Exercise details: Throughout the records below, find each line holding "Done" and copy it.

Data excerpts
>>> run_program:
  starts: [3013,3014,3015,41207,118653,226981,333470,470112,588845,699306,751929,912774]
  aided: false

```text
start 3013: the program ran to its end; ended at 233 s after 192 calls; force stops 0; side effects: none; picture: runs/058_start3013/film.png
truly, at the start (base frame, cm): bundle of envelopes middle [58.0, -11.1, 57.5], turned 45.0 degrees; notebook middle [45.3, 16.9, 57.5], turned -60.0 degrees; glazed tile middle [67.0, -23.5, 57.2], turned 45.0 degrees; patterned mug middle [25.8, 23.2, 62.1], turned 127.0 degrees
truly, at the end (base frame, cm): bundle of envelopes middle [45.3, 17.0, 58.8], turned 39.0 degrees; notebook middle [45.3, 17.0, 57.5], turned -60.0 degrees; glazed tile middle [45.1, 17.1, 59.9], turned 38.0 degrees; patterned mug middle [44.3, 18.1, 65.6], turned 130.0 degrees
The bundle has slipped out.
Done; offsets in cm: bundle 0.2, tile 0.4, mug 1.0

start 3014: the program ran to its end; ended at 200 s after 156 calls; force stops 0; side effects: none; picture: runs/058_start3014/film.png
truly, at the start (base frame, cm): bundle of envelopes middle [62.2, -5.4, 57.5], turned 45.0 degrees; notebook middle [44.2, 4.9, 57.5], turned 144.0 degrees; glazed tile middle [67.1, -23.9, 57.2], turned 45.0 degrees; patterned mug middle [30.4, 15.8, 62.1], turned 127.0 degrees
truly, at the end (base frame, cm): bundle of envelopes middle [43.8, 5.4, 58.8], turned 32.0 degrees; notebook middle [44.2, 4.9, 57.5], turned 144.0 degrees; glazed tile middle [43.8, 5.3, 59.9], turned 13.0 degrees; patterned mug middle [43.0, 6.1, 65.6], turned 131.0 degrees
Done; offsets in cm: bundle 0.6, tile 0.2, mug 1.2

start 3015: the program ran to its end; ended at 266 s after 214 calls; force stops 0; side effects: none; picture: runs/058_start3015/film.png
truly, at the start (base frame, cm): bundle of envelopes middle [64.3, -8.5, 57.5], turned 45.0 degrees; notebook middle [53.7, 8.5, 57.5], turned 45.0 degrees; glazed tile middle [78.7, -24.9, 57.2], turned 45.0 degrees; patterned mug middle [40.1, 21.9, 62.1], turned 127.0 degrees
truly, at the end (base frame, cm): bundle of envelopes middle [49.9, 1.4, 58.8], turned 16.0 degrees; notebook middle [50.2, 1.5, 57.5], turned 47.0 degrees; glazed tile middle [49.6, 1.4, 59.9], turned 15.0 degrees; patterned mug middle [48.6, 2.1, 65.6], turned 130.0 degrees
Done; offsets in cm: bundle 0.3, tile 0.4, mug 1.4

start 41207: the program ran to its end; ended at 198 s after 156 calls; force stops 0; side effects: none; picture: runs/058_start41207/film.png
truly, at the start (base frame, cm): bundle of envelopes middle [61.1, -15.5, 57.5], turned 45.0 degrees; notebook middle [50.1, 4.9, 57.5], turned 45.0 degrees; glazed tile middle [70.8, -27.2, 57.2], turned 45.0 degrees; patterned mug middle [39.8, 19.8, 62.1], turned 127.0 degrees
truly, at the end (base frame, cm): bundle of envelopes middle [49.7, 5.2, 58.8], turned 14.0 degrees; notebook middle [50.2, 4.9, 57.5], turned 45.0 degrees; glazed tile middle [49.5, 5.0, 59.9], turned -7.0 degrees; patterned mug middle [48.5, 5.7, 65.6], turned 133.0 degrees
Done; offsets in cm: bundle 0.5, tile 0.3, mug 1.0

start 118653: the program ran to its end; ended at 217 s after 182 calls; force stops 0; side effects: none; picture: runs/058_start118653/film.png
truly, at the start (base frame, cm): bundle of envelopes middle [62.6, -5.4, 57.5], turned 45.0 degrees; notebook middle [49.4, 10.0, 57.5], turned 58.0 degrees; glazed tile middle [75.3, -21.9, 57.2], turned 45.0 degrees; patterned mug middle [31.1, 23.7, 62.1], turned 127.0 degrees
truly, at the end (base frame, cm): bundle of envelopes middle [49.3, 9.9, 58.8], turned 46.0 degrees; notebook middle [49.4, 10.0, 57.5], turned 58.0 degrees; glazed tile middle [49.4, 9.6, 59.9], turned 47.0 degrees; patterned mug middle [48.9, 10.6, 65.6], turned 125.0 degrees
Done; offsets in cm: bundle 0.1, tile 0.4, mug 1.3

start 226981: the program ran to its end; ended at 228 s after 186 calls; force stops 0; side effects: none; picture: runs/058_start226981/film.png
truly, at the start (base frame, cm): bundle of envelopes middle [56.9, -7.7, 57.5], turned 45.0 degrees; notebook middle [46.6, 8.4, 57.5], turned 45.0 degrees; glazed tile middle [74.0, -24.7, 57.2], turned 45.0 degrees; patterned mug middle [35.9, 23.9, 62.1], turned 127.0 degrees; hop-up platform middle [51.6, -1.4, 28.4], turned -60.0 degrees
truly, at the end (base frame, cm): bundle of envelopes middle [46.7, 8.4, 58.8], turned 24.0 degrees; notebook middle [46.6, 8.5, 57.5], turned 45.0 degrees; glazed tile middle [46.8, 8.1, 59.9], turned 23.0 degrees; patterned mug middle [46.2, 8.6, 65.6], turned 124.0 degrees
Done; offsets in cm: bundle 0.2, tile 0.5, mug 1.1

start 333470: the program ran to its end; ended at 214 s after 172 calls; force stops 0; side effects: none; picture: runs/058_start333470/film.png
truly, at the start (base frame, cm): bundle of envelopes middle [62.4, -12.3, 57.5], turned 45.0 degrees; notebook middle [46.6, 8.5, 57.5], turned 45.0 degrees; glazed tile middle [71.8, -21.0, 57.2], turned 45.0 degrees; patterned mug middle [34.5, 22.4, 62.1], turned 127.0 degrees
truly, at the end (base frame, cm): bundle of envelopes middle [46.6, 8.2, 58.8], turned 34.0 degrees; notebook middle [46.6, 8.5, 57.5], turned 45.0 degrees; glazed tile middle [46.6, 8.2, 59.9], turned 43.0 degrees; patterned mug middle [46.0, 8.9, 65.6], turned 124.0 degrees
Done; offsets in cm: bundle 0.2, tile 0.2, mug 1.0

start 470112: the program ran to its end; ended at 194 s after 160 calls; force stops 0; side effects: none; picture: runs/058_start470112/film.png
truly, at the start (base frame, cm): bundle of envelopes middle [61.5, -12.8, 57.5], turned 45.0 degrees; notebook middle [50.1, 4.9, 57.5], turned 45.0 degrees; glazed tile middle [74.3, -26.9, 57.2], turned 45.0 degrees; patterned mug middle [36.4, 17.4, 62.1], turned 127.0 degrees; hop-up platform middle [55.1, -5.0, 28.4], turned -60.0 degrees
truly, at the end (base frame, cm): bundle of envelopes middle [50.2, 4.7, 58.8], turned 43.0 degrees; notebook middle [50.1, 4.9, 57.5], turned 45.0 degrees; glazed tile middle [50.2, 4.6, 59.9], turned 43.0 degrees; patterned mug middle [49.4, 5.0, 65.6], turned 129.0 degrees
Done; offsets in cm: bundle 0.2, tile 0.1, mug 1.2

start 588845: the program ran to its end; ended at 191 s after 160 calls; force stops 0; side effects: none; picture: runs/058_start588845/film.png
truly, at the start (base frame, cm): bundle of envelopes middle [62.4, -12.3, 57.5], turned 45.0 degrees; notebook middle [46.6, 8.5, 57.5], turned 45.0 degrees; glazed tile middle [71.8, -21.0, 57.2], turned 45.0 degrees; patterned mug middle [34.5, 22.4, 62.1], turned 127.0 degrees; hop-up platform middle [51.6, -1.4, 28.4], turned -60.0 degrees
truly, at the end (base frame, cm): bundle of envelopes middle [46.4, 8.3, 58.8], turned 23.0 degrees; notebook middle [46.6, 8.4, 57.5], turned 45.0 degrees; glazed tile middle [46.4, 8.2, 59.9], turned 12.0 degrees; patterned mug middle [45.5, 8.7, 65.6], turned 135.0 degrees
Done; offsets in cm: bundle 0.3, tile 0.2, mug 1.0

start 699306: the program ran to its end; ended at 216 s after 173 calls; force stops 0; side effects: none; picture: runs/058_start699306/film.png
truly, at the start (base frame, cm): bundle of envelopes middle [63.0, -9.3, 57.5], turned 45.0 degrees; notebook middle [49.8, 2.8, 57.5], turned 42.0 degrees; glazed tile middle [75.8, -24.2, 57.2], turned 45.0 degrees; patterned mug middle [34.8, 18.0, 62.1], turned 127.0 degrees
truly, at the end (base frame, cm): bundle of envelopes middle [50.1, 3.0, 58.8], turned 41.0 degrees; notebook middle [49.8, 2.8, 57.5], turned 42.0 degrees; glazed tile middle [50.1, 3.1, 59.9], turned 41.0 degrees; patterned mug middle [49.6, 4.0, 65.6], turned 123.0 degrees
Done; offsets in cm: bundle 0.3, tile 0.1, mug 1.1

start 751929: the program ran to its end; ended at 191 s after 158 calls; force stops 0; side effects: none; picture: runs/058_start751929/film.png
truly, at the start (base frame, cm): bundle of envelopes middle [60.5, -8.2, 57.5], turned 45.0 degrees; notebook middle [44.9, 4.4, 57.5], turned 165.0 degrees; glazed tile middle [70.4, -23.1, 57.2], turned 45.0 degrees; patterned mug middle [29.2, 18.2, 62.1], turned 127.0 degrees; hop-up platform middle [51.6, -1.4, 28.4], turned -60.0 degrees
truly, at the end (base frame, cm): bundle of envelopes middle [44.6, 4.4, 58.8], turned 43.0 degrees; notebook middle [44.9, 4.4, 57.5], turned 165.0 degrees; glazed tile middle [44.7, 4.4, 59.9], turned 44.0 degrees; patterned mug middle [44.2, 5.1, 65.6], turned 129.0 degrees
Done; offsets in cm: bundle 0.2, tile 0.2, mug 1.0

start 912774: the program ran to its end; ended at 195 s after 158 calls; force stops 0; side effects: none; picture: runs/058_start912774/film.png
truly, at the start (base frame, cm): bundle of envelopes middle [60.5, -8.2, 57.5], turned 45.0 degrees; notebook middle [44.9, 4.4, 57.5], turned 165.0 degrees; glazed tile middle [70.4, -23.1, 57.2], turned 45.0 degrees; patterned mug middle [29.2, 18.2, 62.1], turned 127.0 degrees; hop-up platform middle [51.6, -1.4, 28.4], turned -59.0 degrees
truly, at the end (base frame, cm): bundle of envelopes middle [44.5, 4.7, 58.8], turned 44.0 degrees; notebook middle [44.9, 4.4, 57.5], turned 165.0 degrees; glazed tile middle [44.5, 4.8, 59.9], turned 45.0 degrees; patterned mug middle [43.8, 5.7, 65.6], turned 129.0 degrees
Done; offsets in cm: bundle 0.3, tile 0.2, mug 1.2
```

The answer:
Done; offsets in cm: bundle 0.2, tile 0.4, mug 1.0
Done; offsets in cm: bundle 0.6, tile 0.2, mug 1.2
Done; offsets in cm: bundle 0.3, tile 0.4, mug 1.4
Done; offsets in cm: bundle 0.5, tile 0.3, mug 1.0
Done; offsets in cm: bundle 0.1, tile 0.4, mug 1.3
Done; offsets in cm: bundle 0.2, tile 0.5, mug 1.1
Done; offsets in cm: bundle 0.2, tile 0.2, mug 1.0
Done; offsets in cm: bundle 0.2, tile 0.1, mug 1.2
Done; offsets in cm: bundle 0.3, tile 0.2, mug 1.0
Done; offsets in cm: bundle 0.3, tile 0.1, mug 1.1
Done; offsets in cm: bundle 0.2, tile 0.2, mug 1.0
Done; offsets in cm: bundle 0.3, tile 0.2, mug 1.2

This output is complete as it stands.